United States Shadow Senator from the Southwest Territory
- In office March 30, 1796 – August 2, 1796
- Preceded by: Seat established
- Succeeded by: Himself (U.S. Senator from Tennessee)

Member of the Mississippi House of Representatives
- In office 1813–1813

Personal details
- Born: 1748 Amelia County, Virginia, British America
- Died: August 22, 1828 (aged 79–80) Columbus, Mississippi, U.S.
- Party: Democratic-Republican

Military service
- Allegiance: United States
- Branch/service: North Carolina militia
- Years of service: c. 1776
- Battles/wars: American Revolutionary War Battle of Island Flats;

= William Cocke =

American politician (1748–1828)

William Cocke (1748 – August 22, 1828) was an American lawyer, pioneer, and statesman. He has the distinction of having served in the state legislatures of four different states: Virginia, North Carolina, Tennessee, and Mississippi, and was one of the first two United States senators for Tennessee.

==Early life and education==
Cocke was born in Amelia County, Virginia in 1748. He was of English descent. He was the sixth of ten or eleven children of Abraham (c.1695–1760) and Mary (Batte) Cocke. He was educated at home before reading law, and was admitted to the bar in Virginia. He owned four large plantations in Brunswick County, Virginia, operated with enslaved labor before Cocke moved to Tennessee. He owned slaves.

==Political career==
Cocke was an elected member of the Virginia House of Burgesses. In 1776, as a colonel of militia, he led a company of men into North Carolina's Washington District for action against the Indians. Cocke suffered accusations of cowardice following his actions at the Battle of Island Flats that followed him throughout his life. Later that year, he left Virginia and moved to what was to become Tennessee. During the organization of the State of Franklin, Cocke was elected as the would-be state's delegate to the Congress of the Confederation.

In 1796, Cocke was chosen as a delegate to the convention that wrote the first Tennessee Constitution. The newly formed government selected Cocke to be one of the new state's initial senators, along with William Blount. Cocke and Blount presented their credentials to the United States Senate on May 9, 1796. The Senate, however, refused to seat Cocke and Blount while the debate regarding the admission of Tennessee into the Union was on. When Tennessee was finally admitted on June 1, the issue of Cocke and Blount's seating was again raised. The Federalist Senate held by a narrow margin (11–10) that Cocke and Blount's election was illegal because it had occurred without congressional authorization. The Tennessee legislature duly re-selected Cocke and Blount on August 2.

Cocke's initial term expired on March 3, 1797. The Tennessee General Assembly, however, neglected to elect a successor to Cocke; he was subsequently appointed to his former seat by Governor John Sevier on April 22, 1797, until the General Assembly belatedly elected his successor, Andrew Jackson. Later, he was elected by the Tennessee Assembly to the other U.S. Senate seat, and served from March 4, 1799, to March 3, 1805.

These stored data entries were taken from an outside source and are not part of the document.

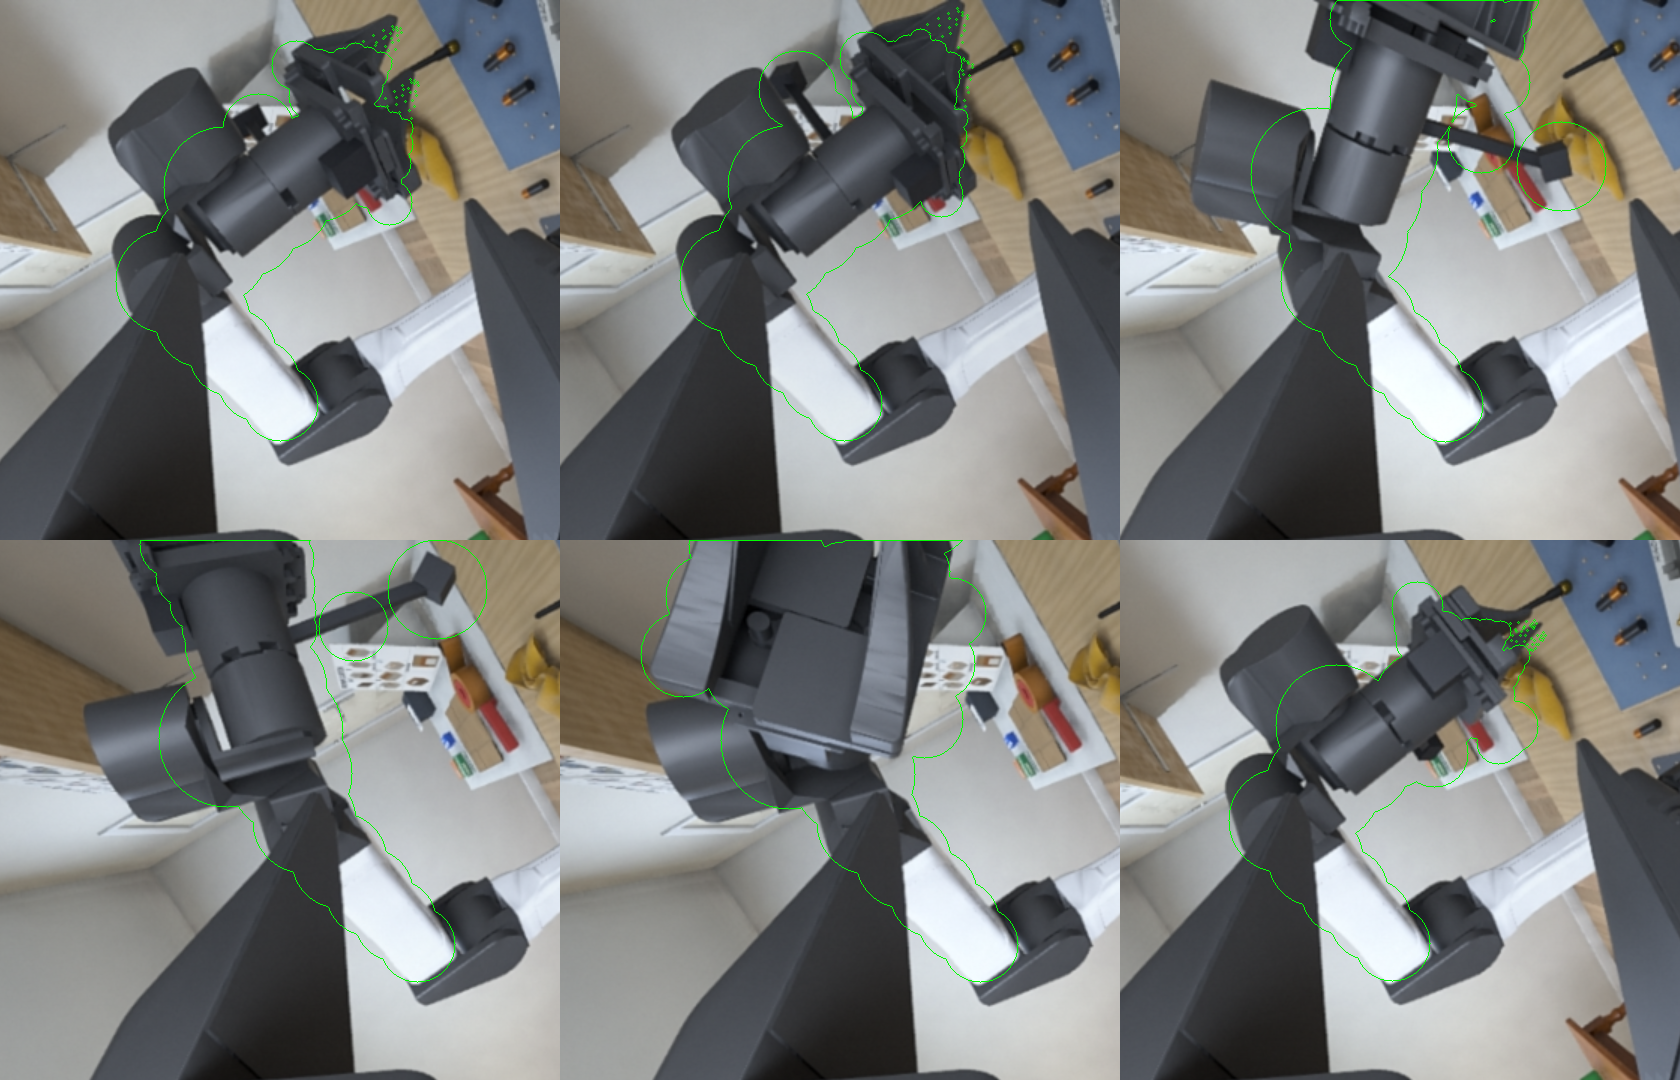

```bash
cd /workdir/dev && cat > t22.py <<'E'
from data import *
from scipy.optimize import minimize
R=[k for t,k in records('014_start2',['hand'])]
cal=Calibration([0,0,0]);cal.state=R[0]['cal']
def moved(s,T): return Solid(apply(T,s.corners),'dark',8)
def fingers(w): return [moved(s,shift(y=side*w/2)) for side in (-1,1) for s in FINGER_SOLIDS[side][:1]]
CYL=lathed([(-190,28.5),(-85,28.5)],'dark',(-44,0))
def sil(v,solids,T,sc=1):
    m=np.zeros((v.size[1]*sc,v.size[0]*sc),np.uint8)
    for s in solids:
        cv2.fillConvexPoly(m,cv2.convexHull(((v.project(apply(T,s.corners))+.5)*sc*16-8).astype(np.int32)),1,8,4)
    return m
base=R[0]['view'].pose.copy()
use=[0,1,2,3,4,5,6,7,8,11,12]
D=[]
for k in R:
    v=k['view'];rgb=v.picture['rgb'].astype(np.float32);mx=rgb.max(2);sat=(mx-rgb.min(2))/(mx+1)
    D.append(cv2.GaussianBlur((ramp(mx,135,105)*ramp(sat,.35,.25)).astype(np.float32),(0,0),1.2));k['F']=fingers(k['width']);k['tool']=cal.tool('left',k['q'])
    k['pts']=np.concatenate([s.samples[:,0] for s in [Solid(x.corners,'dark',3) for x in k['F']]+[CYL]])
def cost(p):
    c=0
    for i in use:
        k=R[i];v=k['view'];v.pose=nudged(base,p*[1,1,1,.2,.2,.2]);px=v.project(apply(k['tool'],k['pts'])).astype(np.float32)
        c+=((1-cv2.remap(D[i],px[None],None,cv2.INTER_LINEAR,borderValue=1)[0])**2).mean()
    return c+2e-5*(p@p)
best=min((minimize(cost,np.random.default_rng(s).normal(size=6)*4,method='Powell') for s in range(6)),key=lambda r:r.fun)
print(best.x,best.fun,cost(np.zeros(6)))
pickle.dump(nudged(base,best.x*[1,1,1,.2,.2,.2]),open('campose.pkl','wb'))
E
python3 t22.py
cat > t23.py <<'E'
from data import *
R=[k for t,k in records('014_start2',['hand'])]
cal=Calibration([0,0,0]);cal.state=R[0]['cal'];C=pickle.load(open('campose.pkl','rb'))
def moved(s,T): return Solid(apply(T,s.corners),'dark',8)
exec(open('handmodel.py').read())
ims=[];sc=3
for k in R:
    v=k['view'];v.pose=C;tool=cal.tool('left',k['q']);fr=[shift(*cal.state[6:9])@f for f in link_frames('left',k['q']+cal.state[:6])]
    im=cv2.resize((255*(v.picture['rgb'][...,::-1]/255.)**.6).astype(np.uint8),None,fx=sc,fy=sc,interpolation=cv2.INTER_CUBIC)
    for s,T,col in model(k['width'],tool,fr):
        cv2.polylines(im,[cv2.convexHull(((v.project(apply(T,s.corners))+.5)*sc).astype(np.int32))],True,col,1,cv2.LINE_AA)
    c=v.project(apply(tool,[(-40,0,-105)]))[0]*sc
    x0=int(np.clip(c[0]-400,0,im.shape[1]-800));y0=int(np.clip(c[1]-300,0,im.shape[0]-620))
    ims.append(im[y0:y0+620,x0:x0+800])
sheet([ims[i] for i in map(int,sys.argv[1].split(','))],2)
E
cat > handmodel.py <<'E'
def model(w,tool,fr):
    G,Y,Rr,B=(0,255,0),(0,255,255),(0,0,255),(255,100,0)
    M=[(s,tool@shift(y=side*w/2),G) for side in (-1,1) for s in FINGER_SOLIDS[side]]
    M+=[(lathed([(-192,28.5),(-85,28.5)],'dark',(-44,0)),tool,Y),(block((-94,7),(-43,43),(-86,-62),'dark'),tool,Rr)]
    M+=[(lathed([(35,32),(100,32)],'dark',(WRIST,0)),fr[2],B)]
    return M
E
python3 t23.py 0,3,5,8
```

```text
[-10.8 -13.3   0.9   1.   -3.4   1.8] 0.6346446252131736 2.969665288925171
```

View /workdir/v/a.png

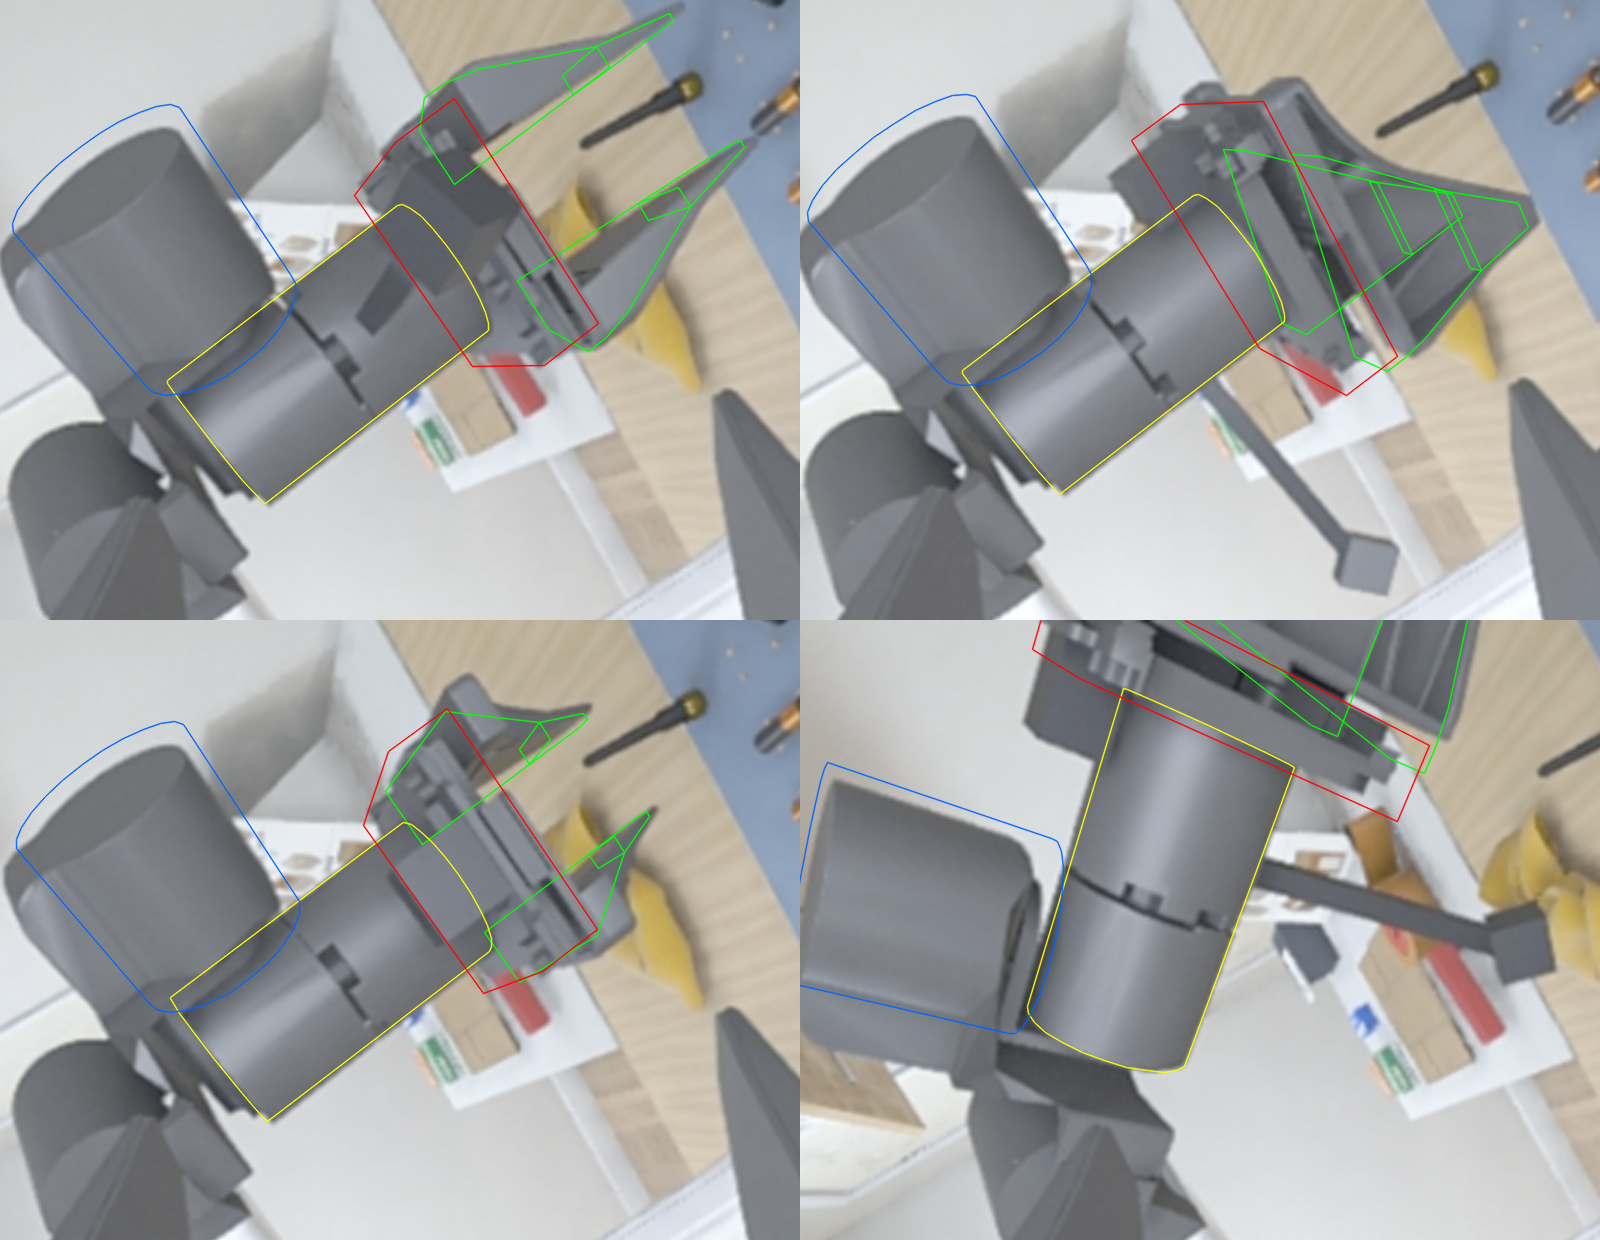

Cocke was appointed a judge of the First Circuit Court of Tennessee. On November 7, 1811, he was impeached by the Tennessee House of Representatives, and on October 10, 1812, at the end of his impeachment trial, he was convicted by the Tennessee Senate on one of the three articles of impeachment and thereby removed from office. In 1816 he was a witness to a treaty with the Chickasaw that was negotiated by Andrew Jackson and others.

==Personal life and family==
Cocke engaged in a limited law practice, and spent more time on the frontier than he did in a law office. He was involved in exploration while in the company of Daniel Boone, traveling through much of what was to become eastern Kentucky and East Tennessee.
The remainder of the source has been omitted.